‘Papers Please’ Arizona Clause Alarms Advocates

The Supreme Court’s decision on Monday to upheld a clause of Arizona’s immigration law disappointed women’s groups who see it chilling legal services for victims of domestic violence.

Immigrants rights activists rallied outside Supreme Court on April 25, 2012
Credit: Talk Radio News Service on Flickr, under Creative Commons (CC BY-NC-SA 2.0)
 
 
(WOMENSENEWS)—Women’s advocates reacted angrily on Monday to the Supreme Court’s June 25 decision upholding a contentious clause of an Arizona immigration law.
 
“We were strongly hoping the entire law would be struck down, especially the ‘papers please’ law,” said Miriam Yeung, executive director of the National Asian Pacific American Women’s Forum, an advocacy group with offices in New York and Washington.  
 
Yeung says the clause will inhibit women from reporting domestic violence and seeking essential services. “For them the message is still ‘if you are going to interact with any aspect of government that they may have to produce their papers,’ ” she said. 
 
The clause, which was unanimously upheld, allows police to check the immigration status of detained individuals. It is part of a law enacted in 2010–SB 1070–as a reaction to the increasing number of people without legal documentation in the state.
 
Other sections of the law were struck down, including warrant-less arrest of those believed to commit a deportable crime and criminalizing those without status to seek or hold employment.
 
Yeung said the overall decision does not provide relief from the intimidation immigrant women are feeling.
 
“We have talked to immigrant women on the ground.
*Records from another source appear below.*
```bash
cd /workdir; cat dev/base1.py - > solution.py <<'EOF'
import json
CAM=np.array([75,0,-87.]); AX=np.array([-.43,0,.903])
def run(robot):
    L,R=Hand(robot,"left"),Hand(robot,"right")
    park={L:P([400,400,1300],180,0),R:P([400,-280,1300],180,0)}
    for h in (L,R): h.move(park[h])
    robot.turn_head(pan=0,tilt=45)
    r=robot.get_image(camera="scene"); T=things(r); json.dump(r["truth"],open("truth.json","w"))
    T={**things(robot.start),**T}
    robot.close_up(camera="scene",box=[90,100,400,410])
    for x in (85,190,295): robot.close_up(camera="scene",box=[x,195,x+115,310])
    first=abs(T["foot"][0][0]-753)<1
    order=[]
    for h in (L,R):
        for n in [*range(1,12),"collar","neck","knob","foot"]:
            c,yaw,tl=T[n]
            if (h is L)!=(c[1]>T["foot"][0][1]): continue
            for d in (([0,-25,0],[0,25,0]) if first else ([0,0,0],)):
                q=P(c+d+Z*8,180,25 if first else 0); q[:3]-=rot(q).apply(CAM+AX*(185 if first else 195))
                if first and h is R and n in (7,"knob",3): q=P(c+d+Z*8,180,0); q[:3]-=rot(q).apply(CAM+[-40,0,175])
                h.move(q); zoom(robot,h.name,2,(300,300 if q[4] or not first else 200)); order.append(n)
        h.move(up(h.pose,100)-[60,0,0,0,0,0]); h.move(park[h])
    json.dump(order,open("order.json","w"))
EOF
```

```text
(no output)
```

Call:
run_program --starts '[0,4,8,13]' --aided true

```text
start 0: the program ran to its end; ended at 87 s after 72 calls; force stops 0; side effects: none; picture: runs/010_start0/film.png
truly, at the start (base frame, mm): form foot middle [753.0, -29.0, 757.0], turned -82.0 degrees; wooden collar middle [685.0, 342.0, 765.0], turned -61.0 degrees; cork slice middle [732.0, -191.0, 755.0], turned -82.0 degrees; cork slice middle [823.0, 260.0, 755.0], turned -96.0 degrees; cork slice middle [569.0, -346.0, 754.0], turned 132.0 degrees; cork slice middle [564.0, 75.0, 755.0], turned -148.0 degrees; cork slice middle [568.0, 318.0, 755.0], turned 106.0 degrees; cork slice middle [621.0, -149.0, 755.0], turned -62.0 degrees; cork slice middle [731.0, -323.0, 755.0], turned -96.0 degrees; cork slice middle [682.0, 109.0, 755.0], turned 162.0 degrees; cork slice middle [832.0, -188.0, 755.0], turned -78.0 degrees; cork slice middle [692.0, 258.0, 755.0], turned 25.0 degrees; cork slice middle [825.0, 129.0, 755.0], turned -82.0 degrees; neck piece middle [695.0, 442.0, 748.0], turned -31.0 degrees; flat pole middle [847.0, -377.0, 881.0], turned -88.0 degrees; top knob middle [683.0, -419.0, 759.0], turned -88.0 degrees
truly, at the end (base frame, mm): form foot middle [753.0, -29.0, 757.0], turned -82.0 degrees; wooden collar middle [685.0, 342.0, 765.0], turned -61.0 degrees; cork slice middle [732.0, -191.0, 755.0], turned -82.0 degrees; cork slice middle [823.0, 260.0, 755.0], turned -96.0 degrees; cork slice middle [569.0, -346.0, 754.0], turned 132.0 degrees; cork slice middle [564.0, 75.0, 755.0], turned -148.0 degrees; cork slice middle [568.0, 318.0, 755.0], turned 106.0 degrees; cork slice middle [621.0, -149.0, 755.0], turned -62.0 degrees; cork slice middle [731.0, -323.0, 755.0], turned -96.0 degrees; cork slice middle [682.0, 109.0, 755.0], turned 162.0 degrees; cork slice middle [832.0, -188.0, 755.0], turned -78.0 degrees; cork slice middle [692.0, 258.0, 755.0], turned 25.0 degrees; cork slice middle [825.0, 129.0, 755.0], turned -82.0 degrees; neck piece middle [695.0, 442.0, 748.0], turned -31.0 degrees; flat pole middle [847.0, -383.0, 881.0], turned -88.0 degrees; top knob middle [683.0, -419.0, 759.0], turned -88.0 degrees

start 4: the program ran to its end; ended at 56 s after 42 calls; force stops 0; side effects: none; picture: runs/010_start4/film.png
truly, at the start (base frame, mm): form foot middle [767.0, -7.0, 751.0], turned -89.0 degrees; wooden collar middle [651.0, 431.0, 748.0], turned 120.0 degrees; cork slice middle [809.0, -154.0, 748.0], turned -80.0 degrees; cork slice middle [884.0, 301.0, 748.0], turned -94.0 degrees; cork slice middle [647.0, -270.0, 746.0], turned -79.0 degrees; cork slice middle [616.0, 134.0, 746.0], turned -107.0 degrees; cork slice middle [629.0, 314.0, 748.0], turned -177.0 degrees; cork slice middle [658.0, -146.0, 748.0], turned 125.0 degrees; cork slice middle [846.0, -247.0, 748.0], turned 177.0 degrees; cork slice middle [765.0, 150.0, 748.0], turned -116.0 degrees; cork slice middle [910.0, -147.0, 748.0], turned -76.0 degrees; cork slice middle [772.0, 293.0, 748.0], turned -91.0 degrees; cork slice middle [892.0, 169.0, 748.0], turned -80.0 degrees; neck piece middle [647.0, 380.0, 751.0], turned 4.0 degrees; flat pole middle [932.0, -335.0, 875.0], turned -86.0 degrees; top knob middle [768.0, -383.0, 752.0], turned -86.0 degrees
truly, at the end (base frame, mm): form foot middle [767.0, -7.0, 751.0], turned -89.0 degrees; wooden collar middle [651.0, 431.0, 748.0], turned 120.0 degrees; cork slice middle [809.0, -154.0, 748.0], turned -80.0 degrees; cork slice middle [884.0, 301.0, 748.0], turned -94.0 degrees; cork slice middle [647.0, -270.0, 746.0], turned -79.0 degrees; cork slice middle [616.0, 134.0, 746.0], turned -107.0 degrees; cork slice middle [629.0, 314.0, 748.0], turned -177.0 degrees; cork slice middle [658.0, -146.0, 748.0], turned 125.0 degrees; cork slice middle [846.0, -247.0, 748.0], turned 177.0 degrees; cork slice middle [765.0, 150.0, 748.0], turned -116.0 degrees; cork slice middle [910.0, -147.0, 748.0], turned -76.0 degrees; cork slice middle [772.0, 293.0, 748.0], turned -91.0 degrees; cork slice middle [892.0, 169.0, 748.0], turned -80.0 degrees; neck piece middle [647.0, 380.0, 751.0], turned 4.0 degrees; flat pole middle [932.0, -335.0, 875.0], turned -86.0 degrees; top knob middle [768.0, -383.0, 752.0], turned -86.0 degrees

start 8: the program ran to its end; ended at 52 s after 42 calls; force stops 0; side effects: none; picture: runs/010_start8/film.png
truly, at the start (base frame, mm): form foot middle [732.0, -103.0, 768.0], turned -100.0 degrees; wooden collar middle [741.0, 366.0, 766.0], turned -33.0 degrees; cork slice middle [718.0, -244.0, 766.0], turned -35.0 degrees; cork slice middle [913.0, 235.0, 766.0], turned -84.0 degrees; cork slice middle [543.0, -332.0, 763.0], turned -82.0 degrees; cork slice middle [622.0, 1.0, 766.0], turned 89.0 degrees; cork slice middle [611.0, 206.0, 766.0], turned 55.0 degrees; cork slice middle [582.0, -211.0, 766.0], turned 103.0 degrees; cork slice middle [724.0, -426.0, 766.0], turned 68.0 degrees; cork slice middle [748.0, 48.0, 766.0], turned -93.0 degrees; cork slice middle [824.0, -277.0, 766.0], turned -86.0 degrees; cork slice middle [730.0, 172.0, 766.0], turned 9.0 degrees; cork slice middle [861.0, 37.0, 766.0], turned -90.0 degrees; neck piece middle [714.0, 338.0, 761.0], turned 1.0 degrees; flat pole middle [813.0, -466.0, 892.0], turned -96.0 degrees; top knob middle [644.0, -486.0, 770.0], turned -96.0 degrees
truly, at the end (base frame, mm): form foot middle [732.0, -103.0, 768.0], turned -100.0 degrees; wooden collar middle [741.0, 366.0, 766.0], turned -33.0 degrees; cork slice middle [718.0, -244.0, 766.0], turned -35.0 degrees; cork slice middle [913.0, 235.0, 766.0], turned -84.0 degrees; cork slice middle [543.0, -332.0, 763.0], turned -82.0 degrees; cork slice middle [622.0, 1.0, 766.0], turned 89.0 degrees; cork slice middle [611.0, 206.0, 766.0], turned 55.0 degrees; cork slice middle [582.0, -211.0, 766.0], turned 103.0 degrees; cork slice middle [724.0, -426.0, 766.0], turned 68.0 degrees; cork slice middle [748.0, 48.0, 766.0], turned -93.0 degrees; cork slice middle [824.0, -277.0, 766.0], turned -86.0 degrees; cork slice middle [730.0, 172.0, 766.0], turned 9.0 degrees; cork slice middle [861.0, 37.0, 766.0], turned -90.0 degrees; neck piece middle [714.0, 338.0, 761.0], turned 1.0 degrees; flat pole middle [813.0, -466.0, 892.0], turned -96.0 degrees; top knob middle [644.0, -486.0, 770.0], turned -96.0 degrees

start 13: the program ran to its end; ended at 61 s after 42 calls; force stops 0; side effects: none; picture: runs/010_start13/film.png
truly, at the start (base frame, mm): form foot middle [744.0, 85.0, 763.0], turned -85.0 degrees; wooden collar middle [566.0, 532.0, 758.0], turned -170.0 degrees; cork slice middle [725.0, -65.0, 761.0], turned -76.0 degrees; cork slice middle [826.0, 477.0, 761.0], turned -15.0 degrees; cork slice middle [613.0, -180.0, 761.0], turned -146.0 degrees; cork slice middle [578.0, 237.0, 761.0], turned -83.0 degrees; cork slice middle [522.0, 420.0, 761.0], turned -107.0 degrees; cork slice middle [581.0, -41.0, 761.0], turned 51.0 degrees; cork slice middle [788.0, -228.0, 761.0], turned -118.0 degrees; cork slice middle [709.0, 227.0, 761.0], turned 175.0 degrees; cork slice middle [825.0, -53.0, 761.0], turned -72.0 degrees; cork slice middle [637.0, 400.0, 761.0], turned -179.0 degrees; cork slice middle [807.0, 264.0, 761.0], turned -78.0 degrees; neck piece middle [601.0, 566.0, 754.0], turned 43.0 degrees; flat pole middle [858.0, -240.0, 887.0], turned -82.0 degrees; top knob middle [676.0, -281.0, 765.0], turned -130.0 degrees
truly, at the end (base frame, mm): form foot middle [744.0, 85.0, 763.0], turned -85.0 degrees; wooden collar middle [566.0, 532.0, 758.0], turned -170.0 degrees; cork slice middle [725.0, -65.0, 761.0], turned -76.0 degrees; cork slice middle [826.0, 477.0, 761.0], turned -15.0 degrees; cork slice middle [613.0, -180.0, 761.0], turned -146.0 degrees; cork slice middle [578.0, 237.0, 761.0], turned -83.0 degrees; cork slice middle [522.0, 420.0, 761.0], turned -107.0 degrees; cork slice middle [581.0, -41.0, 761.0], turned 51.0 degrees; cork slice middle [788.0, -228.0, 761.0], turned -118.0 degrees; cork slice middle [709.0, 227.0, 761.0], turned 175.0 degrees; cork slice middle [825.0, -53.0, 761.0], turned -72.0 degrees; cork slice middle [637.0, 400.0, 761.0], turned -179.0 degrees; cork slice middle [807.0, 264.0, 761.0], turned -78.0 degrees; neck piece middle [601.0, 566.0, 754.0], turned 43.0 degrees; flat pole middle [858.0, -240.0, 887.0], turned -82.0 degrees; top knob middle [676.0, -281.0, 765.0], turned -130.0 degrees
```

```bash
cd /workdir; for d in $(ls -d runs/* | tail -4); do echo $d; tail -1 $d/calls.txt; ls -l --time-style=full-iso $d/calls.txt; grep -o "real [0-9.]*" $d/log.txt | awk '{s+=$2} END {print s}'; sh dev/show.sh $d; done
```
We know that police are setting up checkpoints and woman are talking about police stopped in front of school as they are bringing their kids to and from school.”
 
The National Coalition for Immigrant Women’s Rights, an umbrella advocacy group based in New York that included Yeung’s group, called the ruling a big setback because it provides guidance for similar laws enacted in Alabama, Georgia, Indiana, South Carolina and Utah.
 
This decision written by Justice Anthony Kennedy, does however, leave the clause open to legal challenge at a later date. 
 
The overall vote in Arizona v. United States was 5-3.
 
Sadiya Ansari is a Pakistani-Canadian freelance journalist, currently reporting from New York.